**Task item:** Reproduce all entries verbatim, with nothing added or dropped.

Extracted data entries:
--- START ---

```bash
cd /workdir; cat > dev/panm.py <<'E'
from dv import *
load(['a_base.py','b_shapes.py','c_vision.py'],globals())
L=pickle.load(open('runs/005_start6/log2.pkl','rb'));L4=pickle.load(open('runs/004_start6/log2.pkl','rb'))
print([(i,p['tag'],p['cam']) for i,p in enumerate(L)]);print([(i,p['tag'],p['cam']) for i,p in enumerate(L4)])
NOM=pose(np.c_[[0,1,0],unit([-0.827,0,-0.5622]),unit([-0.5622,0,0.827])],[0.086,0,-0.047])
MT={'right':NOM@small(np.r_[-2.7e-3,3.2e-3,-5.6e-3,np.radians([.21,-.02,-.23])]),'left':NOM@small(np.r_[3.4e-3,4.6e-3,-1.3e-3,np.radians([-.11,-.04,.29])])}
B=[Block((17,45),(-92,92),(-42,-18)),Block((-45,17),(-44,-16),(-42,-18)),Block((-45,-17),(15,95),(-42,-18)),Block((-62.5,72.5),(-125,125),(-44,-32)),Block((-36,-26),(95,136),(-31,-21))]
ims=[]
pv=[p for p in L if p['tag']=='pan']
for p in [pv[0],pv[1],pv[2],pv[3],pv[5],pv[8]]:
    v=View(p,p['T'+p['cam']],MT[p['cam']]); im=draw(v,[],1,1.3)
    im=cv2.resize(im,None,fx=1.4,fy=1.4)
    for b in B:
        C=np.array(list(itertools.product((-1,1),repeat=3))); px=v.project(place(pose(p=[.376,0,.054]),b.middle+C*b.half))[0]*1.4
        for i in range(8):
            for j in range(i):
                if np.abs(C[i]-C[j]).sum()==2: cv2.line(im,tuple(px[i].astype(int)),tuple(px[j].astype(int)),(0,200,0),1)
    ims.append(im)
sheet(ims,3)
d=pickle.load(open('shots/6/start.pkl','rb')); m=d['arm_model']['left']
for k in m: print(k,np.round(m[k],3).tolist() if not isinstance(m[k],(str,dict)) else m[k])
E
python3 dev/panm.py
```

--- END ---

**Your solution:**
```bash
cd /workdir; cat > dev/panm.py <<'E'
from dv import *
load(['a_base.py','b_shapes.py','c_vision.py'],globals())
L=pickle.load(open('runs/005_start6/log2.pkl','rb'));L4=pickle.load(open('runs/004_start6/log2.pkl','rb'))
print([(i,p['tag'],p['cam']) for i,p in enumerate(L)]);print([(i,p['tag'],p['cam']) for i,p in enumerate(L4)])
NOM=pose(np.c_[[0,1,0],unit([-0.827,0,-0.5622]),unit([-0.5622,0,0.827])],[0.086,0,-0.047])
MT={'right':NOM@small(np.r_[-2.7e-3,3.2e-3,-5.6e-3,np.radians([.21,-.02,-.23])]),'left':NOM@small(np.r_[3.4e-3,4.6e-3,-1.3e-3,np.radians([-.11,-.04,.29])])}
B=[Block((17,45),(-92,92),(-42,-18)),Block((-45,17),(-44,-16),(-42,-18)),Block((-45,-17),(15,95),(-42,-18)),Block((-62.5,72.5),(-125,125),(-44,-32)),Block((-36,-26),(95,136),(-31,-21))]
ims=[]
pv=[p for p in L if p['tag']=='pan']
for p in [pv[0],pv[1],pv[2],pv[3],pv[5],pv[8]]:
    v=View(p,p['T'+p['cam']],MT[p['cam']]); im=draw(v,[],1,1.3)
    im=cv2.resize(im,None,fx=1.4,fy=1.4)
    for b in B:
        C=np.array(list(itertools.product((-1,1),repeat=3))); px=v.project(place(pose(p=[.376,0,.054]),b.middle+C*b.half))[0]*1.4
        for i in range(8):
            for j in range(i):
                if np.abs(C[i]-C[j]).sum()==2: cv2.line(im,tuple(px[i].astype(int)),tuple(px[j].astype(int)),(0,200,0),1)
    ims.append(im)
sheet(ims,3)
d=pickle.load(open('shots/6/start.pkl','rb')); m=d['arm_model']['left']
for k in m: print(k,np.round(m[k],3).tolist() if not isinstance(m[k],(str,dict)) else m[k])
E
python3 dev/panm.py
```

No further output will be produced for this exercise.